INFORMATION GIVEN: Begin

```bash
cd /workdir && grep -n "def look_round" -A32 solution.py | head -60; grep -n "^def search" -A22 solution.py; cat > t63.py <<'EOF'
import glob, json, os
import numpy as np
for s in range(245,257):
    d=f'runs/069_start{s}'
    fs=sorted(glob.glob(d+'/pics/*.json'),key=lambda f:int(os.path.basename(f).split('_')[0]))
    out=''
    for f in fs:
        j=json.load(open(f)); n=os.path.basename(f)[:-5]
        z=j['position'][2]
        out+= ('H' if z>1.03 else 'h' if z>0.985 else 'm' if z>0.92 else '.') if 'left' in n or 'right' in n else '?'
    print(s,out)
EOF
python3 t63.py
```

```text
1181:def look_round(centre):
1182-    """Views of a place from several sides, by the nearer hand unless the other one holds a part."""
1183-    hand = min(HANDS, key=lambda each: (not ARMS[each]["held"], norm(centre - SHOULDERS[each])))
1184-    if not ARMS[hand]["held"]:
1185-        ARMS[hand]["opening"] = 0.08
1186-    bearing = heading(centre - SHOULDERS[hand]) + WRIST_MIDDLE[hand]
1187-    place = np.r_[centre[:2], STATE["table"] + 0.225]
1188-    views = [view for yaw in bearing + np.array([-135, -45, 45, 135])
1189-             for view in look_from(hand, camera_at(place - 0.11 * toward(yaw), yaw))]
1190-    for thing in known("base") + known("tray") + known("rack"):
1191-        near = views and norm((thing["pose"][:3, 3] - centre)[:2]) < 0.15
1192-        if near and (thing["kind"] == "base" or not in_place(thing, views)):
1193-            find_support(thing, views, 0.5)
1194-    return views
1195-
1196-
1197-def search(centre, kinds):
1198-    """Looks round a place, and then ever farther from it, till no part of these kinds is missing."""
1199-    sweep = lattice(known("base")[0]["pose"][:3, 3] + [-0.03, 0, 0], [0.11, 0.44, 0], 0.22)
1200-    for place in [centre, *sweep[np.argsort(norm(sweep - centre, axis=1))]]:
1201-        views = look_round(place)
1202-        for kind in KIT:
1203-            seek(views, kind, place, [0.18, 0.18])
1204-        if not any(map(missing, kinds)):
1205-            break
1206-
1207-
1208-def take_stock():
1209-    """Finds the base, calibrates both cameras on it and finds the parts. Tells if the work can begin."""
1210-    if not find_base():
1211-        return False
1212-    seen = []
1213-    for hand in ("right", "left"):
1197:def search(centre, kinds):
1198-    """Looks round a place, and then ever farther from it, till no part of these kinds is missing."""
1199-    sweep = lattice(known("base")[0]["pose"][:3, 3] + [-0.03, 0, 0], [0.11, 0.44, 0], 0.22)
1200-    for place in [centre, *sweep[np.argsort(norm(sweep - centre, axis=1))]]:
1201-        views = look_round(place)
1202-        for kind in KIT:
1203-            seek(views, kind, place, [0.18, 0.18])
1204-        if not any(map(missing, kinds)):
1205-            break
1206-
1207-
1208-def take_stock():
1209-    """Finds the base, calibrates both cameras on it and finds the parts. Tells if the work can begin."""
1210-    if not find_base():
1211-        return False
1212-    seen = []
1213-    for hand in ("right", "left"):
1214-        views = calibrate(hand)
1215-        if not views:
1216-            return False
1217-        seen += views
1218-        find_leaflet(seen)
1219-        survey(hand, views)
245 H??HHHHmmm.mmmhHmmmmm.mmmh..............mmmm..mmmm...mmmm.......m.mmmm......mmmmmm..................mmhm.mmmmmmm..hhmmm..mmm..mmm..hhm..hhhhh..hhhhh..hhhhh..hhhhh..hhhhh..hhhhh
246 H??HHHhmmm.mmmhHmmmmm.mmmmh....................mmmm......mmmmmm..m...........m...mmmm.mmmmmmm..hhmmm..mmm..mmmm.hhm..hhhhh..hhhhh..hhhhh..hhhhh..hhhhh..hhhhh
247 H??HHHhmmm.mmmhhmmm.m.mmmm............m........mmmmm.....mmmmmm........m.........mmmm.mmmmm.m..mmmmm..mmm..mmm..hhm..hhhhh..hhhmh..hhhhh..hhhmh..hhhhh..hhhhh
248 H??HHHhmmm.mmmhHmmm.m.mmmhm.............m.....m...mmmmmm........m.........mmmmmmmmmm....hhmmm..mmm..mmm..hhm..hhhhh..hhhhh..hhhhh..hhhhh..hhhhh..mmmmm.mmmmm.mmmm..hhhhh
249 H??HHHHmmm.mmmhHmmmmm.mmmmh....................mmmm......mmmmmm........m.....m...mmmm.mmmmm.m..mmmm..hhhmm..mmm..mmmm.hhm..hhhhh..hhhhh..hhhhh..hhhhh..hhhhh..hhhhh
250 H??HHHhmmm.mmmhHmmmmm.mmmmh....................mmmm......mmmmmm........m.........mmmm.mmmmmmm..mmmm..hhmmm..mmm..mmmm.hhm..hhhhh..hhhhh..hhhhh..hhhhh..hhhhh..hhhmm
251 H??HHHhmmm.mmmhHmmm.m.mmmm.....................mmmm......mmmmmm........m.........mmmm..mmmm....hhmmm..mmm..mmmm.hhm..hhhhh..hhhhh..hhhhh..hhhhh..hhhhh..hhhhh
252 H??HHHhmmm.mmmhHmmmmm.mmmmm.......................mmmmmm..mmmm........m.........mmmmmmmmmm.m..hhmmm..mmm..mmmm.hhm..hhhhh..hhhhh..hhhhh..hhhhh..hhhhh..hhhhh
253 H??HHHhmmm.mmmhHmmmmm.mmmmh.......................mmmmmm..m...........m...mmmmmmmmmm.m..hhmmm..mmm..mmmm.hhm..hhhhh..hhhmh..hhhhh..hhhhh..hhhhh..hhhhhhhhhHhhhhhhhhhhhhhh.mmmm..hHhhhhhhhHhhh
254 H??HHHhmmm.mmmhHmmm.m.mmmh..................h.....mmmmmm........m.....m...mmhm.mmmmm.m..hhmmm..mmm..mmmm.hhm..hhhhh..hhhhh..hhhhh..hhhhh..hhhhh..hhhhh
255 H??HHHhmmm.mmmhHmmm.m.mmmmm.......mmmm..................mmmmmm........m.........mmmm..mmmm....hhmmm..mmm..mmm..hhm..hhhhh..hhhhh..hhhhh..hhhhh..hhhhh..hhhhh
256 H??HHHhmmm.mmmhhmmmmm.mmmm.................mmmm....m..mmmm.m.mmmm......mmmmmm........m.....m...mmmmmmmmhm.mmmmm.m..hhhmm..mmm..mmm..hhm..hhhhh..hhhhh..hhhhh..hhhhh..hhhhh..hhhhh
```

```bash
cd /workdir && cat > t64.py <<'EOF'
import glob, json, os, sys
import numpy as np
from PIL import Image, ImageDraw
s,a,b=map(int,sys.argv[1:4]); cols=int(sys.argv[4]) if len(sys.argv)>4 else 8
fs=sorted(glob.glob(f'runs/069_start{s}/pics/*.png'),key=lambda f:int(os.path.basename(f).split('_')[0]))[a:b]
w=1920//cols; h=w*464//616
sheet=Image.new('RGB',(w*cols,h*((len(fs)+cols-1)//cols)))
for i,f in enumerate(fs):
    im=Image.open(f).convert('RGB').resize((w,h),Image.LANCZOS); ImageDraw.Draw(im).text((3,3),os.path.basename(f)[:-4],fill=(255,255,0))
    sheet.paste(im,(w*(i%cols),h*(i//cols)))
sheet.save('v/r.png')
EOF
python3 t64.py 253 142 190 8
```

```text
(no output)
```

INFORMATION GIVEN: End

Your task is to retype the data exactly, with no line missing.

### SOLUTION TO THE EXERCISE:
```bash
cd /workdir && grep -n "def look_round" -A32 solution.py | head -60; grep -n "^def search" -A22 solution.py; cat > t63.py <<'EOF'
import glob, json, os
import numpy as np
for s in range(245,257):
    d=f'runs/069_start{s}'
    fs=sorted(glob.glob(d+'/pics/*.json'),key=lambda f:int(os.path.basename(f).split('_')[0]))
    out=''
    for f in fs:
        j=json.load(open(f)); n=os.path.basename(f)[:-5]
        z=j['position'][2]
        out+= ('H' if z>1.03 else 'h' if z>0.985 else 'm' if z>0.92 else '.') if 'left' in n or 'right' in n else '?'
    print(s,out)
EOF
python3 t63.py
```

```text
1181:def look_round(centre):
1182-    """Views of a place from several sides, by the nearer hand unless the other one holds a part."""
1183-    hand = min(HANDS, key=lambda each: (not ARMS[each]["held"], norm(centre - SHOULDERS[each])))
1184-    if not ARMS[hand]["held"]:
1185-        ARMS[hand]["opening"] = 0.08
1186-    bearing = heading(centre - SHOULDERS[hand]) + WRIST_MIDDLE[hand]
1187-    place = np.r_[centre[:2], STATE["table"] + 0.225]
1188-    views = [view for yaw in bearing + np.array([-135, -45, 45, 135])
1189-             for view in look_from(hand, camera_at(place - 0.11 * toward(yaw), yaw))]
1190-    for thing in known("base") + known("tray") + known("rack"):
1191-        near = views and norm((thing["pose"][:3, 3] - centre)[:2]) < 0.15
1192-        if near and (thing["kind"] == "base" or not in_place(thing, views)):
1193-            find_support(thing, views, 0.5)
1194-    return views
1195-
1196-
1197-def search(centre, kinds):
1198-    """Looks round a place, and then ever farther from it, till no part of these kinds is missing."""
1199-    sweep = lattice(known("base")[0]["pose"][:3, 3] + [-0.03, 0, 0], [0.11, 0.44, 0], 0.22)
1200-    for place in [centre, *sweep[np.argsort(norm(sweep - centre, axis=1))]]:
1201-        views = look_round(place)
1202-        for kind in KIT:
1203-            seek(views, kind, place, [0.18, 0.18])
1204-        if not any(map(missing, kinds)):
1205-            break
1206-
1207-
1208-def take_stock():
1209-    """Finds the base, calibrates both cameras on it and finds the parts. Tells if the work can begin."""
1210-    if not find_base():
1211-        return False
1212-    seen = []
1213-    for hand in ("right", "left"):
1197:def search(centre, kinds):
1198-    """Looks round a place, and then ever farther from it, till no part of these kinds is missing."""
1199-    sweep = lattice(known("base")[0]["pose"][:3, 3] + [-0.03, 0, 0], [0.11, 0.44, 0], 0.22)
1200-    for place in [centre, *sweep[np.argsort(norm(sweep - centre, axis=1))]]:
1201-        views = look_round(place)
1202-        for kind in KIT:
1203-            seek(views, kind, place, [0.18, 0.18])
1204-        if not any(map(missing, kinds)):
1205-            break
1206-
1207-
1208-def take_stock():
1209-    """Finds the base, calibrates both cameras on it and finds the parts. Tells if the work can begin."""
1210-    if not find_base():
1211-        return False
1212-    seen = []
1213-    for hand in ("right", "left"):
1214-        views = calibrate(hand)
1215-        if not views:
1216-            return False
1217-        seen += views
1218-        find_leaflet(seen)
1219-        survey(hand, views)
245 H??HHHHmmm.mmmhHmmmmm.mmmh..............mmmm..mmmm...mmmm.......m.mmmm......mmmmmm..................mmhm.mmmmmmm..hhmmm..mmm..mmm..hhm..hhhhh..hhhhh..hhhhh..hhhhh..hhhhh..hhhhh
246 H??HHHhmmm.mmmhHmmmmm.mmmmh....................mmmm......mmmmmm..m...........m...mmmm.mmmmmmm..hhmmm..mmm..mmmm.hhm..hhhhh..hhhhh..hhhhh..hhhhh..hhhhh..hhhhh
247 H??HHHhmmm.mmmhhmmm.m.mmmm............m........mmmmm.....mmmmmm........m.........mmmm.mmmmm.m..mmmmm..mmm..mmm..hhm..hhhhh..hhhmh..hhhhh..hhhmh..hhhhh..hhhhh
248 H??HHHhmmm.mmmhHmmm.m.mmmhm.............m.....m...mmmmmm........m.........mmmmmmmmmm....hhmmm..mmm..mmm..hhm..hhhhh..hhhhh..hhhhh..hhhhh..hhhhh..mmmmm.mmmmm.mmmm..hhhhh
249 H??HHHHmmm.mmmhHmmmmm.mmmmh....................mmmm......mmmmmm........m.....m...mmmm.mmmmm.m..mmmm..hhhmm..mmm..mmmm.hhm..hhhhh..hhhhh..hhhhh..hhhhh..hhhhh..hhhhh
250 H??HHHhmmm.mmmhHmmmmm.mmmmh....................mmmm......mmmmmm........m.........mmmm.mmmmmmm..mmmm..hhmmm..mmm..mmmm.hhm..hhhhh..hhhhh..hhhhh..hhhhh..hhhhh..hhhmm
251 H??HHHhmmm.mmmhHmmm.m.mmmm.....................mmmm......mmmmmm........m.........mmmm..mmmm....hhmmm..mmm..mmmm.hhm..hhhhh..hhhhh..hhhhh..hhhhh..hhhhh..hhhhh
252 H??HHHhmmm.mmmhHmmmmm.mmmmm.......................mmmmmm..mmmm........m.........mmmmmmmmmm.m..hhmmm..mmm..mmmm.hhm..hhhhh..hhhhh..hhhhh..hhhhh..hhhhh..hhhhh
253 H??HHHhmmm.mmmhHmmmmm.mmmmh.......................mmmmmm..m...........m...mmmmmmmmmm.m..hhmmm..mmm..mmmm.hhm..hhhhh..hhhmh..hhhhh..hhhhh..hhhhh..hhhhhhhhhHhhhhhhhhhhhhhh.mmmm..hHhhhhhhhHhhh
254 H??HHHhmmm.mmmhHmmm.m.mmmh..................h.....mmmmmm........m.....m...mmhm.mmmmm.m..hhmmm..mmm..mmmm.hhm..hhhhh..hhhhh..hhhhh..hhhhh..hhhhh..hhhhh
255 H??HHHhmmm.mmmhHmmm.m.mmmmm.......mmmm..................mmmmmm........m.........mmmm..mmmm....hhmmm..mmm..mmm..hhm..hhhhh..hhhhh..hhhhh..hhhhh..hhhhh..hhhhh
256 H??HHHhmmm.mmmhhmmmmm.mmmm.................mmmm....m..mmmm.m.mmmm......mmmmmm........m.....m...mmmmmmmmhm.mmmmm.m..hhhmm..mmm..mmm..hhm..hhhhh..hhhhh..hhhhh..hhhhh..hhhhh..hhhhh
```

```bash
cd /workdir && cat > t64.py <<'EOF'
import glob, json, os, sys
import numpy as np
from PIL import Image, ImageDraw
s,a,b=map(int,sys.argv[1:4]); cols=int(sys.argv[4]) if len(sys.argv)>4 else 8
fs=sorted(glob.glob(f'runs/069_start{s}/pics/*.png'),key=lambda f:int(os.path.basename(f).split('_')[0]))[a:b]
w=1920//cols; h=w*464//616
sheet=Image.new('RGB',(w*cols,h*((len(fs)+cols-1)//cols)))
for i,f in enumerate(fs):
    im=Image.open(f).convert('RGB').resize((w,h),Image.LANCZOS); ImageDraw.Draw(im).text((3,3),os.path.basename(f)[:-4],fill=(255,255,0))
    sheet.paste(im,(w*(i%cols),h*(i//cols)))
sheet.save('v/r.png')
EOF
python3 t64.py 253 142 190 8
```

```text
(no output)
```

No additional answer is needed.